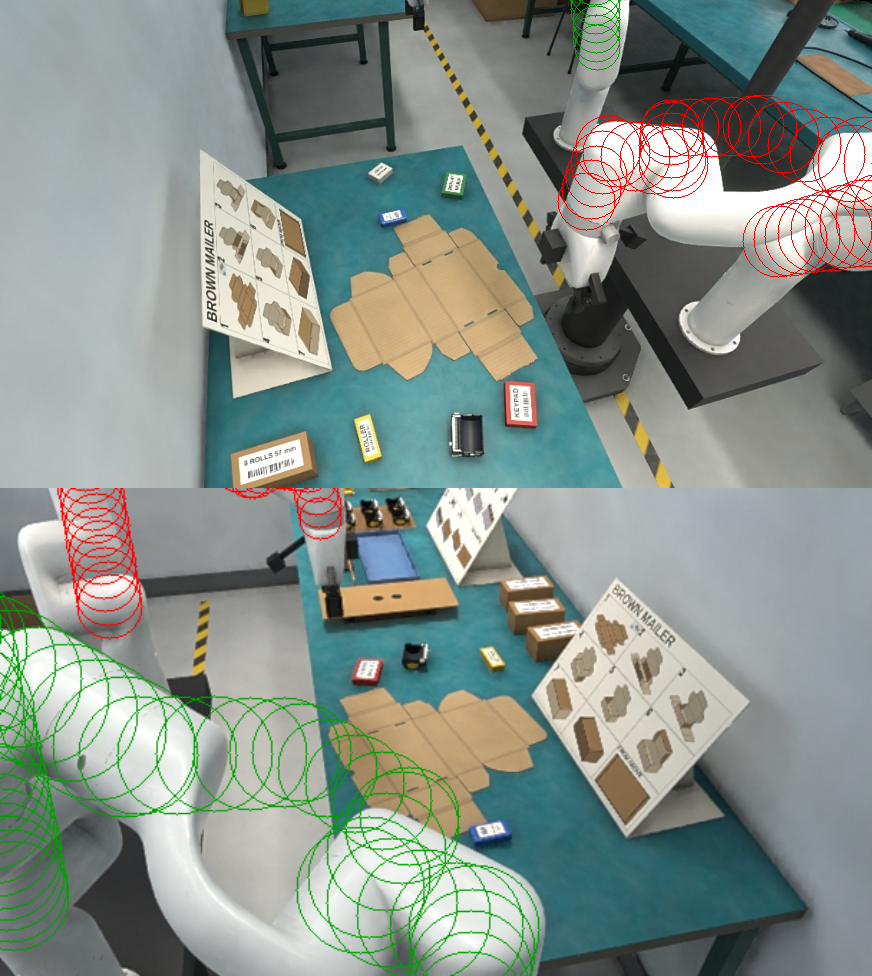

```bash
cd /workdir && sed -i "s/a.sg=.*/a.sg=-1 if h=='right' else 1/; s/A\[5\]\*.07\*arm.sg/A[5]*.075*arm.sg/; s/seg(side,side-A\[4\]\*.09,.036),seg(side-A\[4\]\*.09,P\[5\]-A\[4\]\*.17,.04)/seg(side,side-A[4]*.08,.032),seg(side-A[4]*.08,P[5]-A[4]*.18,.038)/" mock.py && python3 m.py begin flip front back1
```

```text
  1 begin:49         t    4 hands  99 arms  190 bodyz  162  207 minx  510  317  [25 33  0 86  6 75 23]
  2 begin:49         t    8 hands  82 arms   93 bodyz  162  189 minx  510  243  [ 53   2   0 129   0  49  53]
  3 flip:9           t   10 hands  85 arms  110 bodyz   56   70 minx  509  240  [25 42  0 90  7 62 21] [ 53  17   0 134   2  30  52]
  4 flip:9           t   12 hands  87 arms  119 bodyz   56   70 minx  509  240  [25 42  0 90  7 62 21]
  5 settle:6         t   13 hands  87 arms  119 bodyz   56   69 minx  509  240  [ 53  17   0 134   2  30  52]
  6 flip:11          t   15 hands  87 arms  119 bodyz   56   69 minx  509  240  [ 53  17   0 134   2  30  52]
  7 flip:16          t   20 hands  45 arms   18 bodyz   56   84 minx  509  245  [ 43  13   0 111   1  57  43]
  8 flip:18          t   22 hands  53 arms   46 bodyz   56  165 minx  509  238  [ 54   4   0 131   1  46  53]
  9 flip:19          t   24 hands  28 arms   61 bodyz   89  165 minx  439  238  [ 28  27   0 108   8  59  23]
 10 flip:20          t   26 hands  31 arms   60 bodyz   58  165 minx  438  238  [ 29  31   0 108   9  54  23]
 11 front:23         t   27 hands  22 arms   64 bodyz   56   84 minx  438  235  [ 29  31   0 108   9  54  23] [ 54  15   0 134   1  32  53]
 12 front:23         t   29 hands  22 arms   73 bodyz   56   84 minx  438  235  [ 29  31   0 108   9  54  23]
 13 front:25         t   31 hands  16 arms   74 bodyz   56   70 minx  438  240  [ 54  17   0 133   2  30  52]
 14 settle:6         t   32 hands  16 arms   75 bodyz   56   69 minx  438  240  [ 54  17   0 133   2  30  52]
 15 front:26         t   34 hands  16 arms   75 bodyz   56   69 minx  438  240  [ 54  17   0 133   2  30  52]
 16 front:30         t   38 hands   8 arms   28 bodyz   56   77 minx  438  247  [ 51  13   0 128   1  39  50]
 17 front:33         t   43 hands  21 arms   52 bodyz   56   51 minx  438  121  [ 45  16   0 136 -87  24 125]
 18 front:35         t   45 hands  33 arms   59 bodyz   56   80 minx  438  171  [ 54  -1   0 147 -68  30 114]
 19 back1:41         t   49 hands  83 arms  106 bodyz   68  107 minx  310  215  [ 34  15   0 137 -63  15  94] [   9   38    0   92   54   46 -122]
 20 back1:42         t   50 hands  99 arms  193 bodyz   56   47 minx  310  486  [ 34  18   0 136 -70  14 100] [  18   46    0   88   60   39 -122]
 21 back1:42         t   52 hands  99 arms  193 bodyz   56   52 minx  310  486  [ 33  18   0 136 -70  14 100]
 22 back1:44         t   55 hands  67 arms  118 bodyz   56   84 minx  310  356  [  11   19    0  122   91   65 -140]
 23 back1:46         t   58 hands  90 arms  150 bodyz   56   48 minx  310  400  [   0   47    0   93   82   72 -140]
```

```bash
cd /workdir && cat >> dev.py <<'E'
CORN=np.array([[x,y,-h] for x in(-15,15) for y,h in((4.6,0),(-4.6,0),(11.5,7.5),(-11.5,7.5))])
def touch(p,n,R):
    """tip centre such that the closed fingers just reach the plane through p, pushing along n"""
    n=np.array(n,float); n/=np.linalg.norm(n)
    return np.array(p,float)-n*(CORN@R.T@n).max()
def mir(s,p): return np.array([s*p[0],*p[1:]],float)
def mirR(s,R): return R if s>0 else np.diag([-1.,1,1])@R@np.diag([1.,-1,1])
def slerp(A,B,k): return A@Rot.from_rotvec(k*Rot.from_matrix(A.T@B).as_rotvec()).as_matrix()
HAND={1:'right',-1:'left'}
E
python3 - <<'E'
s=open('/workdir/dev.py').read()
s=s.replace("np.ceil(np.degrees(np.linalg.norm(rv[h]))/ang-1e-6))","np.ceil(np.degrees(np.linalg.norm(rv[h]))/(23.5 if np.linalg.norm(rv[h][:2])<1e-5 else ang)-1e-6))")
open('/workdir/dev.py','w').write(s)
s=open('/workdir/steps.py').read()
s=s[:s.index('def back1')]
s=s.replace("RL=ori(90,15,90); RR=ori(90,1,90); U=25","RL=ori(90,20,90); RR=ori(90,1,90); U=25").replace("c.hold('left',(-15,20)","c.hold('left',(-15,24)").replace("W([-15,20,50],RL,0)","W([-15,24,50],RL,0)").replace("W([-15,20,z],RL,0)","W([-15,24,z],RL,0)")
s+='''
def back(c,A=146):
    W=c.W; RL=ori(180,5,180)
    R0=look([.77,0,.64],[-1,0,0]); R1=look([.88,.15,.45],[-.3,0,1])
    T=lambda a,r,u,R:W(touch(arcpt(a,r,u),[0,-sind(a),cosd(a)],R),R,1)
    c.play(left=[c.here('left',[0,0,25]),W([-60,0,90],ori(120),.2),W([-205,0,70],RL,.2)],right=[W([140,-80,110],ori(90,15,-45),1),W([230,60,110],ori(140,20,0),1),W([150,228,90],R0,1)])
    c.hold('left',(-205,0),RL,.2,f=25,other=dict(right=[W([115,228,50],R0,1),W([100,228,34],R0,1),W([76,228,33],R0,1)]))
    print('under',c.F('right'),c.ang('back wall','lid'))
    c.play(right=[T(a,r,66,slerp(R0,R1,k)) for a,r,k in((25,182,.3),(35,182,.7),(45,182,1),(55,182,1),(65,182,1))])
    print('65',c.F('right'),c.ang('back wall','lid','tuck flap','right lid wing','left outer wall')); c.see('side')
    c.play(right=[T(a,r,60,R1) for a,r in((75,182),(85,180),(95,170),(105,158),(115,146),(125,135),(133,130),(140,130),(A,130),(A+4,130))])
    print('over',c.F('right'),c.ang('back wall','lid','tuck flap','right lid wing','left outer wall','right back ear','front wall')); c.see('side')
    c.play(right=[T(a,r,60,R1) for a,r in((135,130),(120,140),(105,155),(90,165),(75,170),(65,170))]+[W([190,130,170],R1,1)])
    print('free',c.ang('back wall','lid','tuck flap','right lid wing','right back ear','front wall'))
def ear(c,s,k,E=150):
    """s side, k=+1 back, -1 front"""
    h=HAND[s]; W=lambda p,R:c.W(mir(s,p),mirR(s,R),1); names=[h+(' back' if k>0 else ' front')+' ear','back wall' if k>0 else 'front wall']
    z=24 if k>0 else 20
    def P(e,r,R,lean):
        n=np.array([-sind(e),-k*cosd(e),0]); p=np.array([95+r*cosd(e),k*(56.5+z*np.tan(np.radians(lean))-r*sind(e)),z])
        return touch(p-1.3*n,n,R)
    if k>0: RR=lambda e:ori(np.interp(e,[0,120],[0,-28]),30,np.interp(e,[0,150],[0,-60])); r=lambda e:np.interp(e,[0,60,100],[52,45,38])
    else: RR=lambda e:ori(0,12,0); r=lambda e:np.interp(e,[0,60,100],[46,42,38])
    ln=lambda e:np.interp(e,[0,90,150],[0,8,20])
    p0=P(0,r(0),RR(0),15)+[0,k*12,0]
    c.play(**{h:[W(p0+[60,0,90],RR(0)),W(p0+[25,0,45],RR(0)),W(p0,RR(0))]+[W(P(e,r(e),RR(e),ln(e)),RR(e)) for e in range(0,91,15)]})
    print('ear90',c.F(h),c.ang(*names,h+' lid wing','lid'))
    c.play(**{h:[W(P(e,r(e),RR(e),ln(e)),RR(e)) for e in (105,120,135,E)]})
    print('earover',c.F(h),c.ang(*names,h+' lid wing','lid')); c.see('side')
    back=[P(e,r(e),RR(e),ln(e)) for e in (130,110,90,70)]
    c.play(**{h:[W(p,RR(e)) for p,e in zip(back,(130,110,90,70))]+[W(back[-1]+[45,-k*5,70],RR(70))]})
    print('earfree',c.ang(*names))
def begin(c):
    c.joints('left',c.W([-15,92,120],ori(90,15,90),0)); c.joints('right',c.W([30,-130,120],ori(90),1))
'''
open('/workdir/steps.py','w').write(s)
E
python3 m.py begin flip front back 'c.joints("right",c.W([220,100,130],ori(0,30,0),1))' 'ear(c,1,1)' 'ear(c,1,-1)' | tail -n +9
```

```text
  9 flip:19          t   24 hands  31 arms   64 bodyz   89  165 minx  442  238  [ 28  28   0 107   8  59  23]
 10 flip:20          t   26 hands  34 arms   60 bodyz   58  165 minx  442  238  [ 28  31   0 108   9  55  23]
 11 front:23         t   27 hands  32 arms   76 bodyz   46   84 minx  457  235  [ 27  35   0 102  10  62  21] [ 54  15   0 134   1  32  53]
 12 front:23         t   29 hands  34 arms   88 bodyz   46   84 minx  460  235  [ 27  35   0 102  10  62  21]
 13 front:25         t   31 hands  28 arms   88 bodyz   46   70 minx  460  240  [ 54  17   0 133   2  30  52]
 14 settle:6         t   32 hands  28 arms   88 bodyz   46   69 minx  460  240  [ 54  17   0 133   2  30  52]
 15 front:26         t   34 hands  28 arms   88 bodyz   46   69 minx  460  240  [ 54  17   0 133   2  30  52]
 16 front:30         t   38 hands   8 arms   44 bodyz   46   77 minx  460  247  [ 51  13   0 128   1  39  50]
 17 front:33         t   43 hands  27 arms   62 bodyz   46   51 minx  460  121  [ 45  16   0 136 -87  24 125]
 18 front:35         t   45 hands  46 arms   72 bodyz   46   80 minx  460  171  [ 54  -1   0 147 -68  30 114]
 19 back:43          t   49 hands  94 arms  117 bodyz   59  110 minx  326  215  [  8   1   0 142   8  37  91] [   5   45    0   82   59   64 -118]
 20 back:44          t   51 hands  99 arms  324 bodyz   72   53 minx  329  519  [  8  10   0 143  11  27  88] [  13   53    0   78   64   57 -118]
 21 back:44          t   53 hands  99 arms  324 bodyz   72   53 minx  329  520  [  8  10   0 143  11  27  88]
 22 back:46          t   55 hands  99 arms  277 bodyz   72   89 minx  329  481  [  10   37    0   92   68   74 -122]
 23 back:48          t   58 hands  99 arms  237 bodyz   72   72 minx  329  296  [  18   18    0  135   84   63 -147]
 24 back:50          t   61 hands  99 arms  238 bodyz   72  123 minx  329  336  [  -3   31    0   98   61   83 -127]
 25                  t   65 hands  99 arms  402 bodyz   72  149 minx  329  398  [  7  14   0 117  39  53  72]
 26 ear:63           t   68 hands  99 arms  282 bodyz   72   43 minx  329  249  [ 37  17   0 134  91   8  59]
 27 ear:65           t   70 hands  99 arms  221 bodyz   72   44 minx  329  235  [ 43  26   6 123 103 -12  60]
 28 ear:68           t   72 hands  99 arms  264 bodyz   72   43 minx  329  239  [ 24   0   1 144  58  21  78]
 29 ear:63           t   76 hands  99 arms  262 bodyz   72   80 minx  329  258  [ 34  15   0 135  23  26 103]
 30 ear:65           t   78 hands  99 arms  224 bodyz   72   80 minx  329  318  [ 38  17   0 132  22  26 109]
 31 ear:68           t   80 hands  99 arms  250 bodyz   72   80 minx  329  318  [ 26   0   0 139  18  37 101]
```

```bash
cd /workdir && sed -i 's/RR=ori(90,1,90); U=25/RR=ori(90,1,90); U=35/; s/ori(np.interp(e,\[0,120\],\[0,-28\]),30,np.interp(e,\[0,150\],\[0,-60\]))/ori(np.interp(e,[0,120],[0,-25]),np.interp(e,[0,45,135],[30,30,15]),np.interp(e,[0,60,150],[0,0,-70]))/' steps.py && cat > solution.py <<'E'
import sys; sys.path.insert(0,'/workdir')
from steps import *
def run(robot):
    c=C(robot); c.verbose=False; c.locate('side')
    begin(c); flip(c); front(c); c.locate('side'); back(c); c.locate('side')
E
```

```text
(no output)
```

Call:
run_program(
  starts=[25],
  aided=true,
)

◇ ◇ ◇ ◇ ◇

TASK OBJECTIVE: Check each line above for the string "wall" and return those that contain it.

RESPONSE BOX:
    print('under',c.F('right'),c.ang('back wall','lid'))
    print('65',c.F('right'),c.ang('back wall','lid','tuck flap','right lid wing','left outer wall')); c.see('side')
    print('over',c.F('right'),c.ang('back wall','lid','tuck flap','right lid wing','left outer wall','right back ear','front wall')); c.see('side')
    print('free',c.ang('back wall','lid','tuck flap','right lid wing','right back ear','front wall'))
    h=HAND[s]; W=lambda p,R:c.W(mir(s,p),mirR(s,R),1); names=[h+(' back' if k>0 else ' front')+' ear','back wall' if k>0 else 'front wall']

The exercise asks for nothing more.